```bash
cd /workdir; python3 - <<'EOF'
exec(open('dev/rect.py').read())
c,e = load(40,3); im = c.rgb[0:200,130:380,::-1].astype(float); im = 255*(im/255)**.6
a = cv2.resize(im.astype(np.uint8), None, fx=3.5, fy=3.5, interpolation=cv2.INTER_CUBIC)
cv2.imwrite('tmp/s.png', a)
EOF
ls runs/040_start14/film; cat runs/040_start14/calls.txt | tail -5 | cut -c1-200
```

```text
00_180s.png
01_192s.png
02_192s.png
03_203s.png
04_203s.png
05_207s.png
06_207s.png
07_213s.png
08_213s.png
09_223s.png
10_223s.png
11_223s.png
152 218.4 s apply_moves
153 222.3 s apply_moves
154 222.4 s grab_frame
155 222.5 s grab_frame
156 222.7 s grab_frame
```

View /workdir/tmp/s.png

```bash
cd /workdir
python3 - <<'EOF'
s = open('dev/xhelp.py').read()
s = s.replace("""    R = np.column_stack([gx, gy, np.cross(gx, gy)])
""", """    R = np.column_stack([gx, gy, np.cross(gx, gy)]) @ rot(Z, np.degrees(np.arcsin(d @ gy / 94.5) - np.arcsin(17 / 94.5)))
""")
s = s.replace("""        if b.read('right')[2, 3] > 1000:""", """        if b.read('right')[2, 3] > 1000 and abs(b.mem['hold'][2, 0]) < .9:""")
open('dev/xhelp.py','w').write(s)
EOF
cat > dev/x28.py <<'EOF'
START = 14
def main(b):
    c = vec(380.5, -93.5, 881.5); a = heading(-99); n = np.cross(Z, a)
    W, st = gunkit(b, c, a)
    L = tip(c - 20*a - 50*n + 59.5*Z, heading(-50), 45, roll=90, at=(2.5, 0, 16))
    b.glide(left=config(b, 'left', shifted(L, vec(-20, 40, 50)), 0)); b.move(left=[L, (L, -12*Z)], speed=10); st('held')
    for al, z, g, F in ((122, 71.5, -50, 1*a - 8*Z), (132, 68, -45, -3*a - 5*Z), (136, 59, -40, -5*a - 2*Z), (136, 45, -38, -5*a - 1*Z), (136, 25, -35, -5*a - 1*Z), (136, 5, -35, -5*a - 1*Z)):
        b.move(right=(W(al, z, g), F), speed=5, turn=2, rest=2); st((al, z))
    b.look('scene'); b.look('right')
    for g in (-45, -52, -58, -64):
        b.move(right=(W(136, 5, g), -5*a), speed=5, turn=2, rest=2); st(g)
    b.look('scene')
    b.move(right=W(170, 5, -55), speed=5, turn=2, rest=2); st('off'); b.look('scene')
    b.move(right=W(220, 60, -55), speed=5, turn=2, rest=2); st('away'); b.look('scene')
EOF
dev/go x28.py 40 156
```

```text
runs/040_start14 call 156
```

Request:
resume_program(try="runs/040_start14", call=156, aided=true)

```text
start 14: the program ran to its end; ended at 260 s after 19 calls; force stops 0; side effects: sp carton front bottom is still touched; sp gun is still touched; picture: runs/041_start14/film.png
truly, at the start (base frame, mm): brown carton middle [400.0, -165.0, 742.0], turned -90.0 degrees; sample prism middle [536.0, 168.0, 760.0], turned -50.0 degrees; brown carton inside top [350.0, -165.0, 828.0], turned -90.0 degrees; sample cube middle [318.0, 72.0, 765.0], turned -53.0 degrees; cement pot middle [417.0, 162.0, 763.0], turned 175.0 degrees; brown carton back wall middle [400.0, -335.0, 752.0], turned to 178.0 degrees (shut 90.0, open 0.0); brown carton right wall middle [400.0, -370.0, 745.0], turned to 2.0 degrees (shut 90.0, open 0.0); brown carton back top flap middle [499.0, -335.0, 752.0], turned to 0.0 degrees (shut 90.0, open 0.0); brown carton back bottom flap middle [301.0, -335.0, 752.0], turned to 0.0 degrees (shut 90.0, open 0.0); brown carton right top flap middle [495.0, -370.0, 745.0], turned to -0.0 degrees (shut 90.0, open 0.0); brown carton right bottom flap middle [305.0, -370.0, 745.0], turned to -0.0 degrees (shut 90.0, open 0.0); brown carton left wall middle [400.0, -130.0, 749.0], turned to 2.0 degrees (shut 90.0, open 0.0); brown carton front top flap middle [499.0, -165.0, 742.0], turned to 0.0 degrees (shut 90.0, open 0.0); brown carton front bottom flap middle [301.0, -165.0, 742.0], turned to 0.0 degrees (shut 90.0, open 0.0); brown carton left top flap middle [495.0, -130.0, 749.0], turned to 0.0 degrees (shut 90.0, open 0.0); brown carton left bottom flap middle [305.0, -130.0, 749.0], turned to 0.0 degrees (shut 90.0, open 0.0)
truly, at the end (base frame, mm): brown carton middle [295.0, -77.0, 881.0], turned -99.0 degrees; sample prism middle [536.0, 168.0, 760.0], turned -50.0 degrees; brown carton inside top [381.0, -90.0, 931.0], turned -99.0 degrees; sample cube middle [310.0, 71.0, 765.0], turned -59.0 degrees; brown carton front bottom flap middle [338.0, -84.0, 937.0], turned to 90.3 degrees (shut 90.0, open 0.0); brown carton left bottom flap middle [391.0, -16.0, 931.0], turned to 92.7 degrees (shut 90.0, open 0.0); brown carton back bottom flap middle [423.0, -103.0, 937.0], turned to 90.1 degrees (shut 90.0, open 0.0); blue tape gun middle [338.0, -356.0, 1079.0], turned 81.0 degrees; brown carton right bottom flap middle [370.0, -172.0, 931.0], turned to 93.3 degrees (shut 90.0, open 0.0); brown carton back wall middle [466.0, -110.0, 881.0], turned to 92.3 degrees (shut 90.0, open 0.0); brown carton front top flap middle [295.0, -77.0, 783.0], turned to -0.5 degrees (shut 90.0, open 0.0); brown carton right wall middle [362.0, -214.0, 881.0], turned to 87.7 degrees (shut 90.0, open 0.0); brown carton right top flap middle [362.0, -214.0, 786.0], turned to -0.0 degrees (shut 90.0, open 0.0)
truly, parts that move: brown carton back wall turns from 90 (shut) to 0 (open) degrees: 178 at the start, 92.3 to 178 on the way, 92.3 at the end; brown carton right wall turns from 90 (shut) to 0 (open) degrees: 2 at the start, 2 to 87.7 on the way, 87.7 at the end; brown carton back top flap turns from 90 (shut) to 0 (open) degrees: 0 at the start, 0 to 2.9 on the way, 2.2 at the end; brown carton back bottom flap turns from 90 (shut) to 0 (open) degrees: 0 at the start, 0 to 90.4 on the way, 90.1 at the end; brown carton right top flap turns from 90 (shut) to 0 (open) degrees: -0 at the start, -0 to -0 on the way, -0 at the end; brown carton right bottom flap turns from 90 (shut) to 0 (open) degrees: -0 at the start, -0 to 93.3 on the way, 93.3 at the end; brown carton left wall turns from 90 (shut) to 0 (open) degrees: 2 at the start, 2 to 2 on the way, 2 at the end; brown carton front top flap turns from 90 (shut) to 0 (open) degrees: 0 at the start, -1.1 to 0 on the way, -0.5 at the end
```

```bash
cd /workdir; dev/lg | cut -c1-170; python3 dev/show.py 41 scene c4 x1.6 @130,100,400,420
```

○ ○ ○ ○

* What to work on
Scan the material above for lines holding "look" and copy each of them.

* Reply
    b.look('scene'); b.look('right')
    b.look('scene')
    b.move(right=W(170, 5, -55), speed=5, turn=2, rest=2); st('off'); b.look('scene')
    b.move(right=W(220, 60, -55), speed=5, turn=2, rest=2); st('away'); b.look('scene')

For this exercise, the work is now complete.